Symmetry, Integrability and Geometry: Methods and Applications (SIGMA)

SIGMA 10 (2014), 006, 18 pages      arXiv:1310.6988
Contribution to the Special Issue in honor of Anatol Kirillov and Tetsuji Miwa

The Master T-Operator for Inhomogeneous XXX Spin Chain and mKP Hierarchy

Anton Zabrodin a, b, c, d
a) Institute of Biochemical Physics, 4 Kosygina, 119334, Moscow, Russia
b) ITEP, 25 B. Cheremushkinskaya, 117218, Moscow, Russia
c) National Research University Higher School of Economics, 20 Myasnitskaya Ulitsa, Moscow 101000, Russia
d) MIPT, Institutskii per. 9, 141700, Dolgoprudny, Moscow region, Russia

Received October 18, 2013, in final form January 08, 2014; Published online January 11, 2014

Following the approach of [Alexandrov A., Kazakov V., Leurent S., Tsuboi Z., Zabrodin A., J. High Energy Phys. 2013 (2013), no. 9, 064, 65 pages, arXiv:1112.3310], we show how to construct the master $T$-operator for the quantum inhomogeneous ${\rm GL}(N)$ $XXX$ spin chain with twisted boundary conditions.
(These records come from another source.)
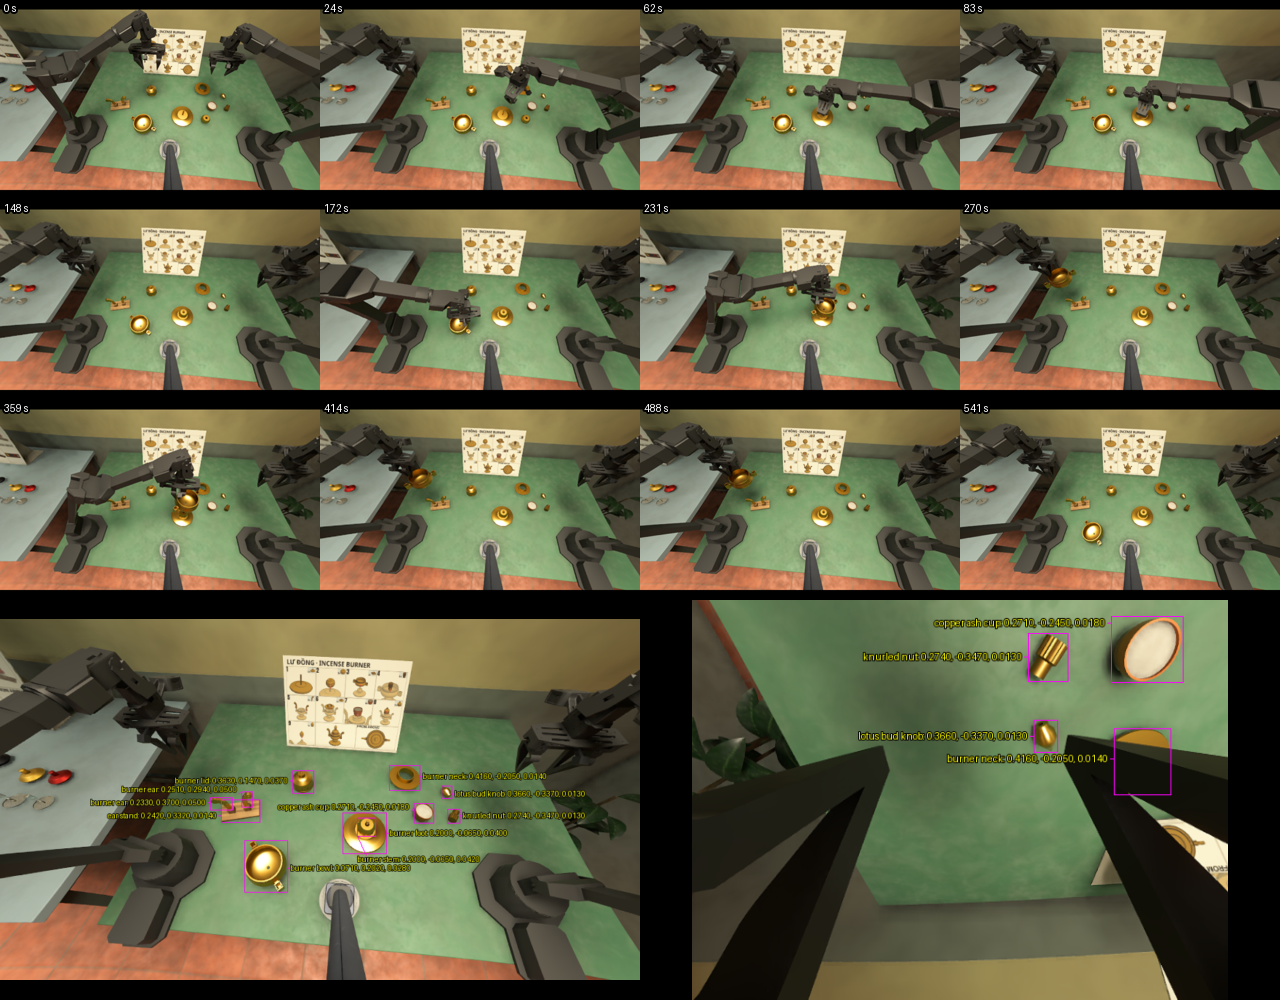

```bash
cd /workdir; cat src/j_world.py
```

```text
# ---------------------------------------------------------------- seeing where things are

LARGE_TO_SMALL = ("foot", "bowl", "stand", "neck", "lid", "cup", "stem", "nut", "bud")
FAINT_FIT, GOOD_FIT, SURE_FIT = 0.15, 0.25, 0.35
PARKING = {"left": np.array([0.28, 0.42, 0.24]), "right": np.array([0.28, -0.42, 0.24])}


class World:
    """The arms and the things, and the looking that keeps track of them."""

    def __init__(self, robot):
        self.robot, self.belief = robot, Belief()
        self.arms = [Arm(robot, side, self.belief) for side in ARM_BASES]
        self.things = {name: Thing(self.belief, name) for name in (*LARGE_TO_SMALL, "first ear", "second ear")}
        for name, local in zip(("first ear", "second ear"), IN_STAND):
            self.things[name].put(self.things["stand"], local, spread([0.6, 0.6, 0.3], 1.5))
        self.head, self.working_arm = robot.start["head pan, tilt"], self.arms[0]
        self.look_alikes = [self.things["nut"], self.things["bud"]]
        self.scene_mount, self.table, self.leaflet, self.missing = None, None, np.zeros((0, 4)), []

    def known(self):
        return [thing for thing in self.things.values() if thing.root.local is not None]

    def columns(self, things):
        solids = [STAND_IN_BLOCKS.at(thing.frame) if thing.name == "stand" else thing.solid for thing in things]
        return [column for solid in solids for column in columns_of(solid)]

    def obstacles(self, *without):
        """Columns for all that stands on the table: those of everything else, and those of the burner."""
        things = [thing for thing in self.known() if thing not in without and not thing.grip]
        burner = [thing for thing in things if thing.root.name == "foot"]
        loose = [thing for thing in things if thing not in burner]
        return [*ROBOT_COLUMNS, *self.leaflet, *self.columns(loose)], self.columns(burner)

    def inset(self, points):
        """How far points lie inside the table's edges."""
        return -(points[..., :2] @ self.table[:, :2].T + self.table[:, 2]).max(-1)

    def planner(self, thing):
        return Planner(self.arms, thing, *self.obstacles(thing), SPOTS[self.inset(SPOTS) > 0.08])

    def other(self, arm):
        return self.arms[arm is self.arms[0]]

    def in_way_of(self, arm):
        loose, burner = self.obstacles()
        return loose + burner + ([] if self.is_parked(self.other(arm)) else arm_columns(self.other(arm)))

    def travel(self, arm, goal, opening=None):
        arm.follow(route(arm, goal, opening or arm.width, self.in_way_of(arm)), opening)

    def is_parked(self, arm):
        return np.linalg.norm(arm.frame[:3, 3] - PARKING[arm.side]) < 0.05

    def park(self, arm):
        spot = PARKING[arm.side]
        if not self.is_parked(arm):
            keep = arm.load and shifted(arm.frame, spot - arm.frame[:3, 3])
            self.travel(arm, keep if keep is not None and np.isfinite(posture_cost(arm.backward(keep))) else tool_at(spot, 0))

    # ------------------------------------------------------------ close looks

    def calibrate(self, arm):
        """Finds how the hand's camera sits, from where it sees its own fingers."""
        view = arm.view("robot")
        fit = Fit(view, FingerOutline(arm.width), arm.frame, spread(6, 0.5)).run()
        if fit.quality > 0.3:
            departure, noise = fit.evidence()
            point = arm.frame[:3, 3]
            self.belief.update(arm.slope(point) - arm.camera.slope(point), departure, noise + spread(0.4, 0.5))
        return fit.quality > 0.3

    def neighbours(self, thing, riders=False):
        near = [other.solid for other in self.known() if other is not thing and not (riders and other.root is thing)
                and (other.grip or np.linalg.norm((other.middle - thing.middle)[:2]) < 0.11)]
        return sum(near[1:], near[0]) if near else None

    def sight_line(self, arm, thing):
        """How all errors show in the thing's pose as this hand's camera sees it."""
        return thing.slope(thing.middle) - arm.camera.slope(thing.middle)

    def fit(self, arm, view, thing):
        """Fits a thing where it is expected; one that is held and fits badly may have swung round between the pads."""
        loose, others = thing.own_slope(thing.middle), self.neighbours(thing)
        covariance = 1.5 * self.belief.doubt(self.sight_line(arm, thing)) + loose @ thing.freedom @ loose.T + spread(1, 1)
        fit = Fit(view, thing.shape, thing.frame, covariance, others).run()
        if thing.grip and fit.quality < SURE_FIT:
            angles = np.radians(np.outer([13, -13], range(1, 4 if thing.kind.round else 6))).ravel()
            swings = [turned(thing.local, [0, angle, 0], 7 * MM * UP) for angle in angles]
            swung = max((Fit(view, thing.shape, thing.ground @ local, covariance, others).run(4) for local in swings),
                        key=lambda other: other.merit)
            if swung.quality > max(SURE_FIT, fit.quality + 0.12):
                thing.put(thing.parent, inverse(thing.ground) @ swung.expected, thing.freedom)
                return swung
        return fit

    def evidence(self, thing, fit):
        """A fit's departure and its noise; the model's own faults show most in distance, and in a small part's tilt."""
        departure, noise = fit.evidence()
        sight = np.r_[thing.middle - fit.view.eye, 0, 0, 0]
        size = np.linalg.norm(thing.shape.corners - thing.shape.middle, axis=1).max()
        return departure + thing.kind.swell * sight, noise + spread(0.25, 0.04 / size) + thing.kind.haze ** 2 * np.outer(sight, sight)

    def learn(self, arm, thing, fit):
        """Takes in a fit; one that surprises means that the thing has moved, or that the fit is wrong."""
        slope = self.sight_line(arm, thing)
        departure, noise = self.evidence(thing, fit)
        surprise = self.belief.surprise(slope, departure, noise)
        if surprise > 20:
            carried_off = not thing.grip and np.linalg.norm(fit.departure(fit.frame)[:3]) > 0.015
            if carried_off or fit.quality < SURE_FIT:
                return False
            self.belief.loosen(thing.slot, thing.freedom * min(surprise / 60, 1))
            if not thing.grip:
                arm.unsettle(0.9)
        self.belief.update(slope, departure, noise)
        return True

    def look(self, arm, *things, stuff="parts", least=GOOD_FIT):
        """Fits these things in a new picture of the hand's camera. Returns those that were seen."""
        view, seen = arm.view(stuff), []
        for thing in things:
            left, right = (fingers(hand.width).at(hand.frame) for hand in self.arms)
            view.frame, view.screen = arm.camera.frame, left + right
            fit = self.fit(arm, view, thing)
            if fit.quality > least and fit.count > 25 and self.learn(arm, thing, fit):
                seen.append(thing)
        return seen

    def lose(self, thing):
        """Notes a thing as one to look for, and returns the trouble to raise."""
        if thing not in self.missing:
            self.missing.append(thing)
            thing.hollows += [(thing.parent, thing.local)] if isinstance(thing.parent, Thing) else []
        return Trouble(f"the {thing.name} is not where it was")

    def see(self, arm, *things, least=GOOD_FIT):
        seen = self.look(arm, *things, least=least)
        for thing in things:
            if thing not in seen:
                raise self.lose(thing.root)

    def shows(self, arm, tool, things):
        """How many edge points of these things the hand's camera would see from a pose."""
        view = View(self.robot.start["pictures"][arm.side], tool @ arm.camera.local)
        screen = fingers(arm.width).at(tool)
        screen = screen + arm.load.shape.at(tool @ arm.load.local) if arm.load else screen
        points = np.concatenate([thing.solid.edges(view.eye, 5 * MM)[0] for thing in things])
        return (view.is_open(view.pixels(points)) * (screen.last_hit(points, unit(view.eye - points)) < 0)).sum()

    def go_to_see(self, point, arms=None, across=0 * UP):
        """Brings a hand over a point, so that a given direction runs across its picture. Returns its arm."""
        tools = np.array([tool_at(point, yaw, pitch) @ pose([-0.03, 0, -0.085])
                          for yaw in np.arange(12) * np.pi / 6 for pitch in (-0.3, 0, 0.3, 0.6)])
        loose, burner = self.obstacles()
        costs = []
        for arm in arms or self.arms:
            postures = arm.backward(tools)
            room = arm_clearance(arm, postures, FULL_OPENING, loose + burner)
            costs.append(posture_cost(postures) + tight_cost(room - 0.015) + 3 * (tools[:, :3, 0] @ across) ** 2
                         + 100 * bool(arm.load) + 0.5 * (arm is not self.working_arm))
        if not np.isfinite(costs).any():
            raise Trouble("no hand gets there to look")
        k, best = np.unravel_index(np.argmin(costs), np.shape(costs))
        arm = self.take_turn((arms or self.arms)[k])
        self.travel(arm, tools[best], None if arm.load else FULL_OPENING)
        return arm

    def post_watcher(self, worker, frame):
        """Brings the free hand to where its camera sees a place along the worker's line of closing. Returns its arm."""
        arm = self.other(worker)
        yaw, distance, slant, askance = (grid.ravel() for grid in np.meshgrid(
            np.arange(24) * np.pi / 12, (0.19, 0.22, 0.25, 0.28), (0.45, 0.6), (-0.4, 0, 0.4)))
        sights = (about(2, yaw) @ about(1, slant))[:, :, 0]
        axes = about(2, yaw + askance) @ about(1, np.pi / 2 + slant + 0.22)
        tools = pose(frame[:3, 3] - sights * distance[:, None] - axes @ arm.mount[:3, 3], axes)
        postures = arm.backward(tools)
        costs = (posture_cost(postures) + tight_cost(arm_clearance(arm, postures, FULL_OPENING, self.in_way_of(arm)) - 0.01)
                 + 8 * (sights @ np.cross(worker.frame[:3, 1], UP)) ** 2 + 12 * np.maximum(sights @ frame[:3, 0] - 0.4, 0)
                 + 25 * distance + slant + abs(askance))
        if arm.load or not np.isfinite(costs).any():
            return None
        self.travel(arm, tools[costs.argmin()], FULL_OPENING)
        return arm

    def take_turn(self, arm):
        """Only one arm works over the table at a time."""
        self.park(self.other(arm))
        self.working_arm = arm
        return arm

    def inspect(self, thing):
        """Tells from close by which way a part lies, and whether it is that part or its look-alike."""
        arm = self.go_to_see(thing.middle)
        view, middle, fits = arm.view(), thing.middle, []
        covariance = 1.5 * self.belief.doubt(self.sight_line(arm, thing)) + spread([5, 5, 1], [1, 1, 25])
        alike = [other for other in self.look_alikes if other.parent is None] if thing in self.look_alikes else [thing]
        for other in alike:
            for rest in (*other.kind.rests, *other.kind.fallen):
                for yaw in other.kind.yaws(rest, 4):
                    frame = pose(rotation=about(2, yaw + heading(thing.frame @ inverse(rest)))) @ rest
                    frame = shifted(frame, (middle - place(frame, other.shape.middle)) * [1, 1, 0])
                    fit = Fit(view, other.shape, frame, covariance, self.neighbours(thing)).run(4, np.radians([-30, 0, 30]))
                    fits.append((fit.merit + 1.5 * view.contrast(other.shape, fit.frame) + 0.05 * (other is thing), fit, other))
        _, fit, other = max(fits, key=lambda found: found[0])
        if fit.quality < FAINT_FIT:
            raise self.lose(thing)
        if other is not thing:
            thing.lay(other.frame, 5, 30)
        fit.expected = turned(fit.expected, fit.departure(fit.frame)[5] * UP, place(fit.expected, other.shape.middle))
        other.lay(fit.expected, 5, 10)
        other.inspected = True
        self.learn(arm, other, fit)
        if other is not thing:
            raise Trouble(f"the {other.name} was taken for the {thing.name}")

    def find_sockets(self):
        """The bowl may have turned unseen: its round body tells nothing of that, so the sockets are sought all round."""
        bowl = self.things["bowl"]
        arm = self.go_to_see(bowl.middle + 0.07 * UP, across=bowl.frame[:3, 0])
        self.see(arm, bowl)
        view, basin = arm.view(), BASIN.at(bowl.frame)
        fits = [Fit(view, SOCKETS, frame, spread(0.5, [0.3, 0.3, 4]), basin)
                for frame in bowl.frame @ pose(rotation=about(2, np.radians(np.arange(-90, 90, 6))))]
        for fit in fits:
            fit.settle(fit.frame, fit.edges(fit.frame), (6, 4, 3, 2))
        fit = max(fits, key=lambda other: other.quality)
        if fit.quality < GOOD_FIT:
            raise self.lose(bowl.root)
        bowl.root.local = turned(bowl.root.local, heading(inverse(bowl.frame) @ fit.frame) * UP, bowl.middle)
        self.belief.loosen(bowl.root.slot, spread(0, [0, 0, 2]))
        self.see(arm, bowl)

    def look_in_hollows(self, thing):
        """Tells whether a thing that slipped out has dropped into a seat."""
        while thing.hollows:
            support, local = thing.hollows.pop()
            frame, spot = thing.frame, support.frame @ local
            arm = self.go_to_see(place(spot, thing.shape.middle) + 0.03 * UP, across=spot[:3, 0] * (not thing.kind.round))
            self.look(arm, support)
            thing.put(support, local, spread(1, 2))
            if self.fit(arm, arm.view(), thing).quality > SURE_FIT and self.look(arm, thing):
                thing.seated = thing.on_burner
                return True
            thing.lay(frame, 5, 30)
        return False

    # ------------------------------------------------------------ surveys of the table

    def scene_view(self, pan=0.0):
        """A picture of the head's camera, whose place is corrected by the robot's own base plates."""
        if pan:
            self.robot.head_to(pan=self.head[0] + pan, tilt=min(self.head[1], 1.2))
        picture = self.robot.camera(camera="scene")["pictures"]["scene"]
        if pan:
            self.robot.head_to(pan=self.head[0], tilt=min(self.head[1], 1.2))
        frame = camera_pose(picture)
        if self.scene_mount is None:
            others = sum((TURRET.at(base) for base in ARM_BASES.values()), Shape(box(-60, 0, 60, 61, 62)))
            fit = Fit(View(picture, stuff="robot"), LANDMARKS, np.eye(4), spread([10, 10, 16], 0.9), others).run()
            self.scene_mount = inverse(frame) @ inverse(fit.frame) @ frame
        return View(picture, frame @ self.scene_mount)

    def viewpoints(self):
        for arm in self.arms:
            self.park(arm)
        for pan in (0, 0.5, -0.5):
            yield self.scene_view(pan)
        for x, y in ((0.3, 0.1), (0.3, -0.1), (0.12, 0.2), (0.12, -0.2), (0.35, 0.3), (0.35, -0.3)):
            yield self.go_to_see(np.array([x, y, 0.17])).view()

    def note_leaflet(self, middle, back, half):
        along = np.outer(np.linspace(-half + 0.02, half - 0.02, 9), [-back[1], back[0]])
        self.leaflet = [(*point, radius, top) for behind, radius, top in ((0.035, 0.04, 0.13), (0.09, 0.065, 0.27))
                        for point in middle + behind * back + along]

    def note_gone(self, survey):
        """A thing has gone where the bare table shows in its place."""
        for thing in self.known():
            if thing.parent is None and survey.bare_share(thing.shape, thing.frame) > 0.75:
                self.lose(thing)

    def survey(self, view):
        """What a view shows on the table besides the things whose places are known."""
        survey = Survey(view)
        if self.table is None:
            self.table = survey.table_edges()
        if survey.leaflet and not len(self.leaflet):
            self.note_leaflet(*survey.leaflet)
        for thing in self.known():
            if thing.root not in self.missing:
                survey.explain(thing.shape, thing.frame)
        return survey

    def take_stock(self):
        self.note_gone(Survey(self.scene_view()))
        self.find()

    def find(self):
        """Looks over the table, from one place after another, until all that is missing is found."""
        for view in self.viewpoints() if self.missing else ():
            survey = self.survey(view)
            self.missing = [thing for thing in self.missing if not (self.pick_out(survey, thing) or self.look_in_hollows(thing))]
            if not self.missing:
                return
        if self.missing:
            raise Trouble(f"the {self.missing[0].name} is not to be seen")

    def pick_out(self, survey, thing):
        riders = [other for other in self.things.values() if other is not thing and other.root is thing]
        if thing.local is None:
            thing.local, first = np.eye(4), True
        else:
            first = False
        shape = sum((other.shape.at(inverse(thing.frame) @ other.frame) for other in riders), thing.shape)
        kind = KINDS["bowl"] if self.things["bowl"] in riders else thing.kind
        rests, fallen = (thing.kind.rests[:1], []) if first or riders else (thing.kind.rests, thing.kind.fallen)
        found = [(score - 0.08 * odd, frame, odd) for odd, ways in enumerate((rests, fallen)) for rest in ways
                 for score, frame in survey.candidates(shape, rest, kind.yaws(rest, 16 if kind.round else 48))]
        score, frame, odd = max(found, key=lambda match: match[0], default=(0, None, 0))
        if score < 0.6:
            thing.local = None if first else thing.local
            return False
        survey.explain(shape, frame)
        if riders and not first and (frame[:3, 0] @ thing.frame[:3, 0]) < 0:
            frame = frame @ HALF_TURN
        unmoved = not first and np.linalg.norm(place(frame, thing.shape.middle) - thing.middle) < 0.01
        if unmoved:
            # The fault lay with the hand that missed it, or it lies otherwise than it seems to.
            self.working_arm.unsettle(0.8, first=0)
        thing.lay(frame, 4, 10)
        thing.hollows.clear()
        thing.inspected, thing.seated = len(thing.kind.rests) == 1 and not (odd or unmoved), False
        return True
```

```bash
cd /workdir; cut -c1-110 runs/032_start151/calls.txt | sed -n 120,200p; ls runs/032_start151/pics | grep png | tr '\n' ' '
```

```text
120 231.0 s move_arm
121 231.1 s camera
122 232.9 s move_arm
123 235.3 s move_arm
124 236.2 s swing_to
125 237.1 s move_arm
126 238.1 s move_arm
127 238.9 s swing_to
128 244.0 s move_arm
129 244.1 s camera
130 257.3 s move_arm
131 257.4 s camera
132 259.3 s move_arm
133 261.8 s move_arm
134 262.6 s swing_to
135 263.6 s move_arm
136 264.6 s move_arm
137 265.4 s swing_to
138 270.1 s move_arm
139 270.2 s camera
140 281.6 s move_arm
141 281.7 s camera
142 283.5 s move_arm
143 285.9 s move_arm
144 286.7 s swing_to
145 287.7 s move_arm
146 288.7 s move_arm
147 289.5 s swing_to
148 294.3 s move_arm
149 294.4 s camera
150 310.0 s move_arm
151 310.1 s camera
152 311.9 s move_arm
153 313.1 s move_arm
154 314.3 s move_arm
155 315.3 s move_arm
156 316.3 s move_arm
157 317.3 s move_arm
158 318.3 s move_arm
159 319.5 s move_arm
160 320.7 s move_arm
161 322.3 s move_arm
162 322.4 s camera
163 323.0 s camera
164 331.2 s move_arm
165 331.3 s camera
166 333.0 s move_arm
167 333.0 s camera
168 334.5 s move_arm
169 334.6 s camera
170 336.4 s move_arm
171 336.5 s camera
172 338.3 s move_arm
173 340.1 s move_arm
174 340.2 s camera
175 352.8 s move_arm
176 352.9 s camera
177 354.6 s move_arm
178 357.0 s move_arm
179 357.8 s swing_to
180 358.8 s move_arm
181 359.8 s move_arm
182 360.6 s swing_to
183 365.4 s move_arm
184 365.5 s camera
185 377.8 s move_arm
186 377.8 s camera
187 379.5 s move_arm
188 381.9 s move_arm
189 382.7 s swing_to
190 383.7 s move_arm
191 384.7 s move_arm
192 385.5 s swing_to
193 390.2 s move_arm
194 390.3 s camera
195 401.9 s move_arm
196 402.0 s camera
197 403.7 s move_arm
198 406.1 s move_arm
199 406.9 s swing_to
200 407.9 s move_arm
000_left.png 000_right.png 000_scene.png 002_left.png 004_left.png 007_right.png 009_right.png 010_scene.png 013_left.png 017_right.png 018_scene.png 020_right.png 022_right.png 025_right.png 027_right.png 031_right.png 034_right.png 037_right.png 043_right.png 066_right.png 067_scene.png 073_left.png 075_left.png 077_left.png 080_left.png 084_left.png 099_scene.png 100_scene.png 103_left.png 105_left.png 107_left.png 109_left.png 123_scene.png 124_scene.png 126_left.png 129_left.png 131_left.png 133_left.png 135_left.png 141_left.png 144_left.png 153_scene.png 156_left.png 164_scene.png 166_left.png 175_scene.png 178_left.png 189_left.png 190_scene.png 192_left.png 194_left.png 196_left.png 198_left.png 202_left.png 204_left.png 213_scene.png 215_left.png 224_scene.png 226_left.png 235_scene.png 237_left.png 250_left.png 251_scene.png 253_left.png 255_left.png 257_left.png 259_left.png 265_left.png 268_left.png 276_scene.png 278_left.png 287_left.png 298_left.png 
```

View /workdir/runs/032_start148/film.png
It satisfies the bilinear identity and Hirota equations for the classical mKP hierarchy. We also characterize the class of solutions to the mKP hierarchy that correspond to eigenvalues of the master $T$-operator and study dynamics of their zeros as functions of the spectral parameter. This implies a remarkable connection between the quantum spin chain and the classical Ruijsenaars-Schneider system of particles.

Key words: quantum integrable spin chains; classical many-body systems; quantum-classical correspondence; master $T$-operator; tau-function.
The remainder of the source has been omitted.